Had she by any chance heard of the new cheval de merveille Pinatubo, I said? Blew away the best of the Irish at the Curragh by nine lengths? Highest-rated juvenile for 25 years? ‘Ah, but he will make a fine banquet for the artists during the coming famine,’ she said. ‘We must save the thoroughbreds for sustenance of the artists to maintain their output in this creative period.’ ‘Not the hair stylists?’ ‘No. The hair stylists will cut the artists’ hair and be content with cannibalism.’

Presently, and for the first time in weeks, I could discern the shape of my bonce. My ears stood out like the handles on the FA Cup. I waggled them at her with two forefingers. ‘Ah, the big ears of the artist,’ she said. ‘Picasso, Cézanne, Van Gogh: all the great artists had big ears.’ ‘Van Gogh had little mouse’s ears,’ I said. ‘What was left of them.’ ‘In which case,’ she said, ‘Van Gogh’s reputation is exaggerated.’
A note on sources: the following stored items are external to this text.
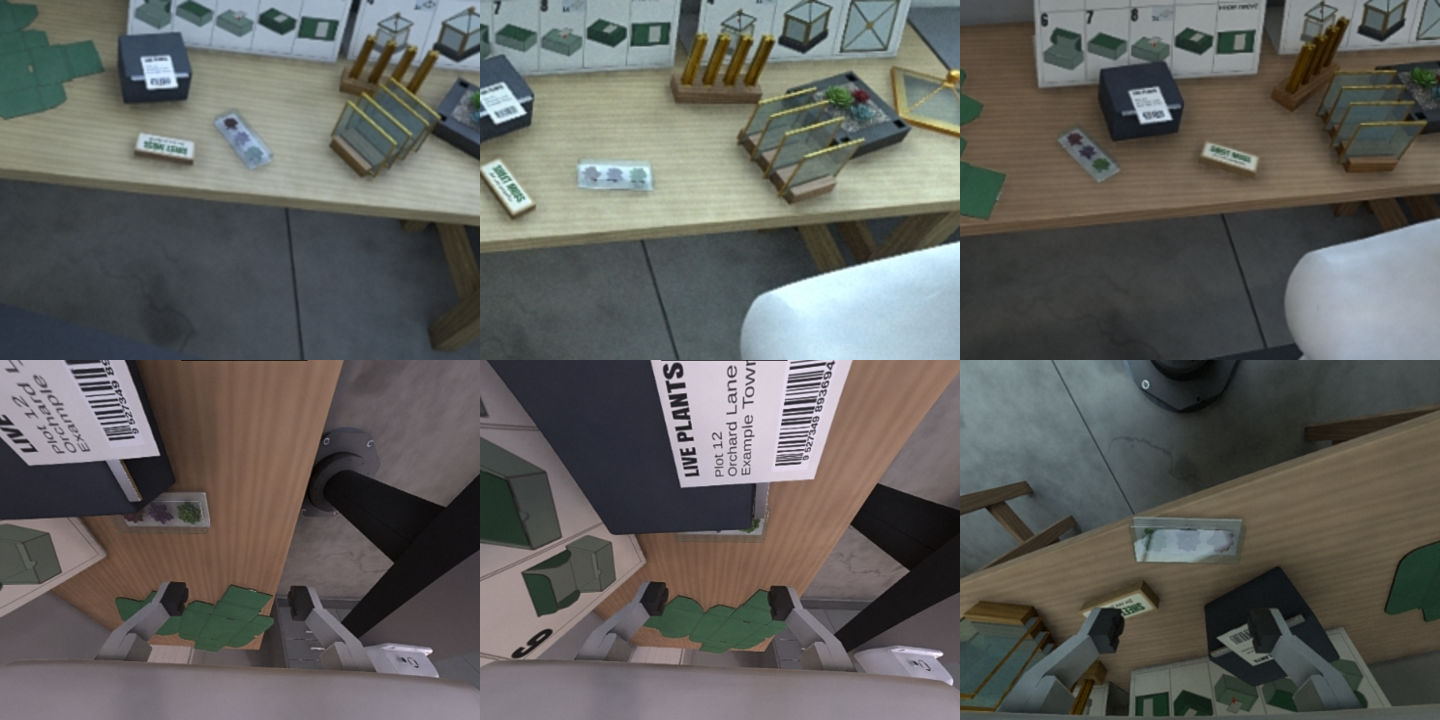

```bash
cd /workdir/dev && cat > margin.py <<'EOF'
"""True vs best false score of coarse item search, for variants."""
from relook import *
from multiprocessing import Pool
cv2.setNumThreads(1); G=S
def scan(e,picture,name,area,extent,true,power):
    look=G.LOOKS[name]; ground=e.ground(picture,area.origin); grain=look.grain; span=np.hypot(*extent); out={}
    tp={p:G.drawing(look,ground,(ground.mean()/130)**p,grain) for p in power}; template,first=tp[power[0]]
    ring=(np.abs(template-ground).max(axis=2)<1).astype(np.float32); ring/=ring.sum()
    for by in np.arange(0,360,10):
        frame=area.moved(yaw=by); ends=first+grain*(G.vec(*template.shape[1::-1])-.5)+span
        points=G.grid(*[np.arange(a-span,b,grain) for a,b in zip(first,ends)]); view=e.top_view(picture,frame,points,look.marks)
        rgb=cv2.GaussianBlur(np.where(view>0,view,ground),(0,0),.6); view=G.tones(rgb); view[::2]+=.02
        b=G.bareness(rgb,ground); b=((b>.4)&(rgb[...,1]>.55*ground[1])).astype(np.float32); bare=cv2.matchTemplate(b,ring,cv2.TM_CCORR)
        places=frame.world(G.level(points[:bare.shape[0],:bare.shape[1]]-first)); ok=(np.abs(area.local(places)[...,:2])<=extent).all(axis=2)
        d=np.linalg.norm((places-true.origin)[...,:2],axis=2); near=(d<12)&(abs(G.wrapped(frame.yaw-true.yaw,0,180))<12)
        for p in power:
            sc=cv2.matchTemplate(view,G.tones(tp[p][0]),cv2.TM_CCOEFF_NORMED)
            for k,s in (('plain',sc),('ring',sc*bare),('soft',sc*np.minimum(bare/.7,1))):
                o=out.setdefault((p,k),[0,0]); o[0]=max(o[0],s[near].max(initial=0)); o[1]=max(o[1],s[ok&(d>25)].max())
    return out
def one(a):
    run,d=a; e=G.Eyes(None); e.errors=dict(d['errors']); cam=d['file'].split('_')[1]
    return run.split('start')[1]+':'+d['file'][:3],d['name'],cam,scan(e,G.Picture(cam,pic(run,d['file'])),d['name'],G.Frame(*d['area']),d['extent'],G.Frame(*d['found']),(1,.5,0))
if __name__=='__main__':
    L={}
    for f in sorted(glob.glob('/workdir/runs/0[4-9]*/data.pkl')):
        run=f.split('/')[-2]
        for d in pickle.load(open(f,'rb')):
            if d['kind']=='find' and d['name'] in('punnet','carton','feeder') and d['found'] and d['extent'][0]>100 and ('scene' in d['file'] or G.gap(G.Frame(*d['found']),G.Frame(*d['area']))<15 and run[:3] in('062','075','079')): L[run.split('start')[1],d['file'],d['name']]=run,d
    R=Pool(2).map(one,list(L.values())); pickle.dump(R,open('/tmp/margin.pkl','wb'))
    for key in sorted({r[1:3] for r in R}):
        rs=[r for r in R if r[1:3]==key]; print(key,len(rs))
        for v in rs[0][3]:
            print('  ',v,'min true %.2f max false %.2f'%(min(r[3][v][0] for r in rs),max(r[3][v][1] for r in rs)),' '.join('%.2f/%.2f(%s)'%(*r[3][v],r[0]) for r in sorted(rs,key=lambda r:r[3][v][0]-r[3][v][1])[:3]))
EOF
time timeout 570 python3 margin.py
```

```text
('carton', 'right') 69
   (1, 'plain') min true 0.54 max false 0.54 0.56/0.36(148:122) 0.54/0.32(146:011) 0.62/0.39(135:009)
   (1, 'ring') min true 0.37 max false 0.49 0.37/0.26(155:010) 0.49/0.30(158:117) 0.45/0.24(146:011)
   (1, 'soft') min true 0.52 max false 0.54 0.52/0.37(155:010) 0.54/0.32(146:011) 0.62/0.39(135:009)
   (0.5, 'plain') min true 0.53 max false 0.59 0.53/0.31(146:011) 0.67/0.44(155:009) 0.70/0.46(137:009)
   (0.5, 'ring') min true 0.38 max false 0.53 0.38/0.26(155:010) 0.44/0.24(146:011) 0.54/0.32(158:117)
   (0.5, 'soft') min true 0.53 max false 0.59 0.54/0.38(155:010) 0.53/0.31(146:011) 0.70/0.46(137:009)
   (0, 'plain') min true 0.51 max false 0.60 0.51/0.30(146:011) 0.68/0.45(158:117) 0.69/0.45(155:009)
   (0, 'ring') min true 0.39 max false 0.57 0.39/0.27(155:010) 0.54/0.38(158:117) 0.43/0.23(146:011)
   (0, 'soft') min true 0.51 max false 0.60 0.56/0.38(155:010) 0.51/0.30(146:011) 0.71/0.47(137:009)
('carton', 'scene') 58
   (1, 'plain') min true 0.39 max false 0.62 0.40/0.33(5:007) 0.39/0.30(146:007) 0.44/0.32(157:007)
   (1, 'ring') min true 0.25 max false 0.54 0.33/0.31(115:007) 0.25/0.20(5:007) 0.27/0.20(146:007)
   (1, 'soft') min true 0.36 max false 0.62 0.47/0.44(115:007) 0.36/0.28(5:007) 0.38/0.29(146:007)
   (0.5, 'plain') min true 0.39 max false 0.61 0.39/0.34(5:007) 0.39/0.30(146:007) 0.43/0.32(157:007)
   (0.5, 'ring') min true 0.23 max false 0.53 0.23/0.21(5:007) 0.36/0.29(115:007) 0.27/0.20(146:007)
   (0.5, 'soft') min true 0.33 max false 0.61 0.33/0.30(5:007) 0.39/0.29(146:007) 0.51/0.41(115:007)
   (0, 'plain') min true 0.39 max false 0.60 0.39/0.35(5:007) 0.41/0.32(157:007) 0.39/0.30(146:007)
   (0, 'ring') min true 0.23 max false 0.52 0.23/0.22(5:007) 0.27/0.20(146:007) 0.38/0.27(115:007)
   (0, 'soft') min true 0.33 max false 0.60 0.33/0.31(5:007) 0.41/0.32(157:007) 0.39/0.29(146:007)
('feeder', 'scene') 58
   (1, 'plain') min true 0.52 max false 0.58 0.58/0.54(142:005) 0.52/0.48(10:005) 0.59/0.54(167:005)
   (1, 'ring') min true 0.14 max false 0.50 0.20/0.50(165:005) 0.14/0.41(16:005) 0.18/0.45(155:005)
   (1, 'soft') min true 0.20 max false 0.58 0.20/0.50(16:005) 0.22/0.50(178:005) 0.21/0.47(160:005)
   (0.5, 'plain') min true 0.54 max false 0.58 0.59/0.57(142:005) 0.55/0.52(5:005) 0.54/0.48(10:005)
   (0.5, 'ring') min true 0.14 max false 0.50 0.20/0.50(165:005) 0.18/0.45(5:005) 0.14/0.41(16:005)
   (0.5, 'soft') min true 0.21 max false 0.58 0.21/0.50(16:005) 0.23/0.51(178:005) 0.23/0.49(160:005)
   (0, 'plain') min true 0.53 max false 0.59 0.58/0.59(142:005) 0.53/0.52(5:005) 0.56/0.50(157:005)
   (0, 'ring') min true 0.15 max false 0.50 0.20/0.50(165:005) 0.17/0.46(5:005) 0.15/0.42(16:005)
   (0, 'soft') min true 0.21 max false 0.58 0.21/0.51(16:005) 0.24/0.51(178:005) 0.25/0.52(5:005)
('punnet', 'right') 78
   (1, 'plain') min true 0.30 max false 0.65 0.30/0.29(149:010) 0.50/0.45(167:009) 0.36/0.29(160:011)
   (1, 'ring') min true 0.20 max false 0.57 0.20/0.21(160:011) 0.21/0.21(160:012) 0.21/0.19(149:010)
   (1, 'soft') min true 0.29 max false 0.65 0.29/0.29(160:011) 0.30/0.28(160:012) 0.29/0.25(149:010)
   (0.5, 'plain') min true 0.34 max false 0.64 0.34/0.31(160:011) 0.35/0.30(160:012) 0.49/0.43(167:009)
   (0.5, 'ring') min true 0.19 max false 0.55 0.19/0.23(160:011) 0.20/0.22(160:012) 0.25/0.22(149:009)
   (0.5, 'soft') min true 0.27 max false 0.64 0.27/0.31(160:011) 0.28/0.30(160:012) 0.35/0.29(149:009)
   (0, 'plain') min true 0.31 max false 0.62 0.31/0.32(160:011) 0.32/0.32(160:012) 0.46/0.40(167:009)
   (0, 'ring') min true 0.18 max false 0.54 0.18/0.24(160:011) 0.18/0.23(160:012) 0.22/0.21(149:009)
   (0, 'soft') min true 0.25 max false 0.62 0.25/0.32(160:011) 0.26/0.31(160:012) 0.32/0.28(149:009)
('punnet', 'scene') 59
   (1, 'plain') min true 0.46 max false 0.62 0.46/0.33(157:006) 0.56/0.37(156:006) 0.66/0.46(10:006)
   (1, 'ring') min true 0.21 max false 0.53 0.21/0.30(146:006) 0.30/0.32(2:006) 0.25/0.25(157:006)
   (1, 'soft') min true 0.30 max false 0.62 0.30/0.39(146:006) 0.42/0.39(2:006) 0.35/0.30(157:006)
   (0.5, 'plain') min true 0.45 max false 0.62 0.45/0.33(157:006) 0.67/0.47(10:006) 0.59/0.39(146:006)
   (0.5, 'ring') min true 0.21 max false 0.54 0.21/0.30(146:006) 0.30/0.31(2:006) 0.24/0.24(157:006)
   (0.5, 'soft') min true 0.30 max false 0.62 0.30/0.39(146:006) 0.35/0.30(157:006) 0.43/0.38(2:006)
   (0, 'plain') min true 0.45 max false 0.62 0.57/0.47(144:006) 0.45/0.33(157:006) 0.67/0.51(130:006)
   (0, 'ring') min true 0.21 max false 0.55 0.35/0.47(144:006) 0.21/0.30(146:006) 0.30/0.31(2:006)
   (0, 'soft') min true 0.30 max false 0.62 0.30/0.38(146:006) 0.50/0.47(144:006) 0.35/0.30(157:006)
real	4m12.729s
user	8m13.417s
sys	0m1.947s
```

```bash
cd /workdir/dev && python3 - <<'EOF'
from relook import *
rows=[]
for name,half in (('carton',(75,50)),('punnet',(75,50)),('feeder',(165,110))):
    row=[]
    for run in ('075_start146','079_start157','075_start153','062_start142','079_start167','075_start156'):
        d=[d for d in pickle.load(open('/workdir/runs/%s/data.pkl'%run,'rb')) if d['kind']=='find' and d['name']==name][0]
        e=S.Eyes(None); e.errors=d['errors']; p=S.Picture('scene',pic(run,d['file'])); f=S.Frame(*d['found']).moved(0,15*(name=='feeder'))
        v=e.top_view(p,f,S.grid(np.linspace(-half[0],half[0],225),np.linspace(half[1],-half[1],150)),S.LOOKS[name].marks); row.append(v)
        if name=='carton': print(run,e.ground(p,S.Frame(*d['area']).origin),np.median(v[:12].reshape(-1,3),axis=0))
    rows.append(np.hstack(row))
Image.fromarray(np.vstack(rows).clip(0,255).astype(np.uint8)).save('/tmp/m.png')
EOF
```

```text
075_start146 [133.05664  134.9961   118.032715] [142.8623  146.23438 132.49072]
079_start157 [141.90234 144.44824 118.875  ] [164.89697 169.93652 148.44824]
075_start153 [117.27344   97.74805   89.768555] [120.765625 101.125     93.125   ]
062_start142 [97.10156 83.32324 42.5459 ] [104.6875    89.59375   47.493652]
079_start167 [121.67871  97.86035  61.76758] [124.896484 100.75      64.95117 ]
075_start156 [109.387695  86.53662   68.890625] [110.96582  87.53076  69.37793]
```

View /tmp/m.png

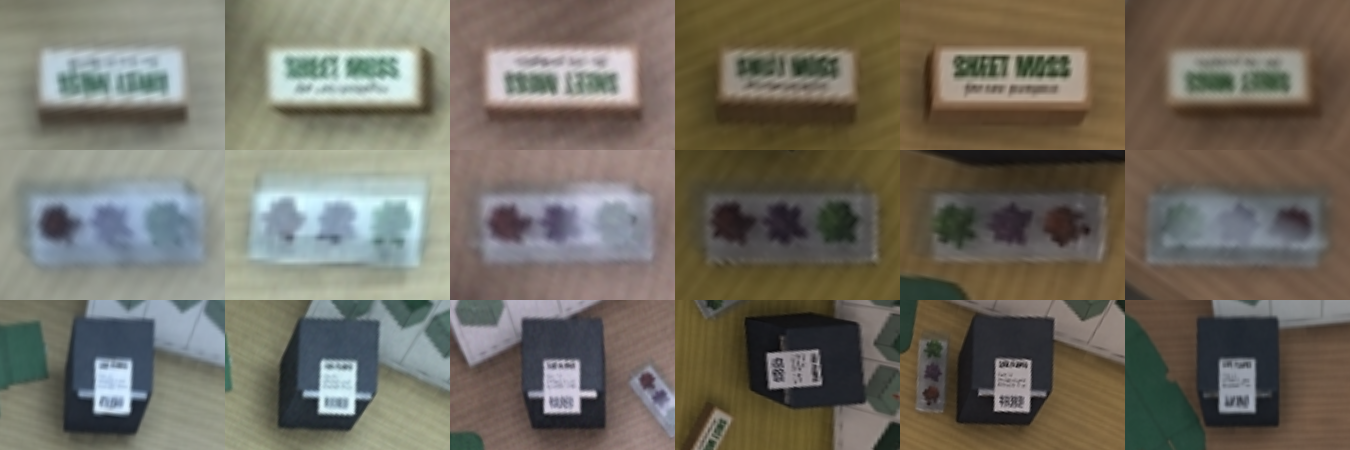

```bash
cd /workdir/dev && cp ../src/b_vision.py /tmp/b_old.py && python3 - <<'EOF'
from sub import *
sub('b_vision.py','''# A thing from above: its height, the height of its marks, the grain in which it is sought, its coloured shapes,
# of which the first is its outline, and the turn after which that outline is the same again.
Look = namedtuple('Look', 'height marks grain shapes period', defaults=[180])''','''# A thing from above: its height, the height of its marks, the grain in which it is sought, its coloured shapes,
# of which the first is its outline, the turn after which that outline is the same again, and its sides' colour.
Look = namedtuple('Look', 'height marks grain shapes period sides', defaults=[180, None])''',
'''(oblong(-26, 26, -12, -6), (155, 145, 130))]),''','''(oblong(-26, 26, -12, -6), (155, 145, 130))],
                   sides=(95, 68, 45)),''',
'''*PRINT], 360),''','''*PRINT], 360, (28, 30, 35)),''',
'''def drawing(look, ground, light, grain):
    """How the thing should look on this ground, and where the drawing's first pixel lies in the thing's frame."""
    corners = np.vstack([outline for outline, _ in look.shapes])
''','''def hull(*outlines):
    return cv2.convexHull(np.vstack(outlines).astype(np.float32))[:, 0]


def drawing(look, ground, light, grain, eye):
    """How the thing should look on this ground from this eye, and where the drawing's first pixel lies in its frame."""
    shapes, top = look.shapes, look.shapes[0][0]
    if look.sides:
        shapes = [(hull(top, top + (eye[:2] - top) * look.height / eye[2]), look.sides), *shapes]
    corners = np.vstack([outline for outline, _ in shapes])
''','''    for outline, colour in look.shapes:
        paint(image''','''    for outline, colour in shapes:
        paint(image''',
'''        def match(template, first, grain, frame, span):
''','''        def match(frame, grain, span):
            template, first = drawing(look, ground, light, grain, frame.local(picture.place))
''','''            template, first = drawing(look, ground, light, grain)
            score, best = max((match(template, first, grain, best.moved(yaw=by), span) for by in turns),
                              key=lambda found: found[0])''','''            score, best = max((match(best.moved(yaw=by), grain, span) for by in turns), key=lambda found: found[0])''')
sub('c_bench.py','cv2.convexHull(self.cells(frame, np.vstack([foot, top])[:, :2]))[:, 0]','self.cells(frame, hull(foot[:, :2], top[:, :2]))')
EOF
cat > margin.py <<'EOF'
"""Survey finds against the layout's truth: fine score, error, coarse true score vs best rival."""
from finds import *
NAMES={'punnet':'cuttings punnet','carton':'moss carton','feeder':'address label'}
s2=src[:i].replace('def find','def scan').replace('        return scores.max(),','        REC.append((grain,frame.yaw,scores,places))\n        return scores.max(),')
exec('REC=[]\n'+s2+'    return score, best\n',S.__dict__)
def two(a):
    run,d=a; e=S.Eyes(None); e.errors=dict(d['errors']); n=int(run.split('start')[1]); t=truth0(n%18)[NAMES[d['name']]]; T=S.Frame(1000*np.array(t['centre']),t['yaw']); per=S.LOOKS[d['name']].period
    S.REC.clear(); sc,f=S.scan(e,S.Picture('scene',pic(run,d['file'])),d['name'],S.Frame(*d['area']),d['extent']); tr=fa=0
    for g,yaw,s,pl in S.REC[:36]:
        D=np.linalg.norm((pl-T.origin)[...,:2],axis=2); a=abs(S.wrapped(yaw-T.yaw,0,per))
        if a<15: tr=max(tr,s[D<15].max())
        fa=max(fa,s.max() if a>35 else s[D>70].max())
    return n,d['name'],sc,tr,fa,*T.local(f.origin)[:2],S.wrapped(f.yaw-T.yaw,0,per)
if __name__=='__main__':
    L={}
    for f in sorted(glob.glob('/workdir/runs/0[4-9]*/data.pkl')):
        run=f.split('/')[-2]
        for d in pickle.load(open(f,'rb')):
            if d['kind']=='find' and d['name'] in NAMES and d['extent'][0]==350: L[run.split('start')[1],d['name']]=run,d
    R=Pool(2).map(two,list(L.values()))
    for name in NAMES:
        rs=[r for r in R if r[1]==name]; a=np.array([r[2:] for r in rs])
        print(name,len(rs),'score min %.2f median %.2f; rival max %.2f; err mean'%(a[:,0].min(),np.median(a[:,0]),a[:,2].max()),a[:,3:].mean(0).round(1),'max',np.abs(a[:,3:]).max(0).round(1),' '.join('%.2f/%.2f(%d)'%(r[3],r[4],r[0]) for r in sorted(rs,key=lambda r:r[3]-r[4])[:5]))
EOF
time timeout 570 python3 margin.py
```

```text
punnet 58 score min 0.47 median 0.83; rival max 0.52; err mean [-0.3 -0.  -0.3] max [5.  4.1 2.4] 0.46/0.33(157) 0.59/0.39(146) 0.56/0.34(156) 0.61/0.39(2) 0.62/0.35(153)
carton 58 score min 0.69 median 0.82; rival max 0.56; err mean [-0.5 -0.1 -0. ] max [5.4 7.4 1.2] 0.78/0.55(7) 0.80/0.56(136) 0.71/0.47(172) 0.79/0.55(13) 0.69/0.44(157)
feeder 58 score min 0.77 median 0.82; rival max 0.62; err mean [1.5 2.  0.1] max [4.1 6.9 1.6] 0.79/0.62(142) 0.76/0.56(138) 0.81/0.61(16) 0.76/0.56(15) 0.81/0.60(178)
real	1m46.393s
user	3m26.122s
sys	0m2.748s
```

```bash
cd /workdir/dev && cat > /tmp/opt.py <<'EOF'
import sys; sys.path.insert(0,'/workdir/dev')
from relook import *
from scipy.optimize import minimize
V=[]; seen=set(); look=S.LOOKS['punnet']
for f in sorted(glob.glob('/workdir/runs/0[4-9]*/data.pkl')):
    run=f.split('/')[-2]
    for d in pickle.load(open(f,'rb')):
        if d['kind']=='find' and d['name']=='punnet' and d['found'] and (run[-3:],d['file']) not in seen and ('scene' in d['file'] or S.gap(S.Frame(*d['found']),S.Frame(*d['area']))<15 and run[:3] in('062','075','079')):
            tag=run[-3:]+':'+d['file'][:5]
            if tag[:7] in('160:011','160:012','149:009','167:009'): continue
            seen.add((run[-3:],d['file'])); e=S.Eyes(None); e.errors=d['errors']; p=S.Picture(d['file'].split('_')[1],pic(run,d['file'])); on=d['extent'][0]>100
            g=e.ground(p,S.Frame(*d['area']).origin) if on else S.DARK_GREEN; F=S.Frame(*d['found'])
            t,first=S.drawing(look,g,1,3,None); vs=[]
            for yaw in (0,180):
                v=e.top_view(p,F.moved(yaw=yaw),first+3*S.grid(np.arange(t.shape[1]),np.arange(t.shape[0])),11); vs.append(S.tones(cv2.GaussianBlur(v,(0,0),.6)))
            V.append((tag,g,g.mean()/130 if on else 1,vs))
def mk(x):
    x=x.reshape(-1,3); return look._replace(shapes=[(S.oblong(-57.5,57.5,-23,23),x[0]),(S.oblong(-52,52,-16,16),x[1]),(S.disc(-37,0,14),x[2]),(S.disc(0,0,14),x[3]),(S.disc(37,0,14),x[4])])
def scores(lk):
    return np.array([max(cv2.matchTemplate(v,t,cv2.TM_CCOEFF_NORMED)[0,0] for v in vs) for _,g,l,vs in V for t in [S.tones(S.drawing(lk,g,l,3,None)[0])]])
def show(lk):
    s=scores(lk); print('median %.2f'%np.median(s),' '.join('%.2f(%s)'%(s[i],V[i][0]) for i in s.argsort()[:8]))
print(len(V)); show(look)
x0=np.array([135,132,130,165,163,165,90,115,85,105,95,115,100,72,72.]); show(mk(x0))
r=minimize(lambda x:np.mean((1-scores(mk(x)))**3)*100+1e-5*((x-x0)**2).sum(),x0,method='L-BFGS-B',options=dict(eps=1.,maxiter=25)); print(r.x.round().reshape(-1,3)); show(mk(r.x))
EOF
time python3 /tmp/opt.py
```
She brushed the hair out of my neck, tore off my gown and I stood up feeling cheerful. ‘Elody, you are…’ Sensing I was about to say something meaningful, she wagged a warning finger at me and said: ‘Attention!’

I said it anyway. I told her she was a breath of fresh air, which she is, with her centralised and assiduous good humour. It was a mistake. Her lovely young head dropped forlornly. Our cash transaction embarrassed her. The valediction was monosyllabic. I exited the cool salon into the furnace of the street.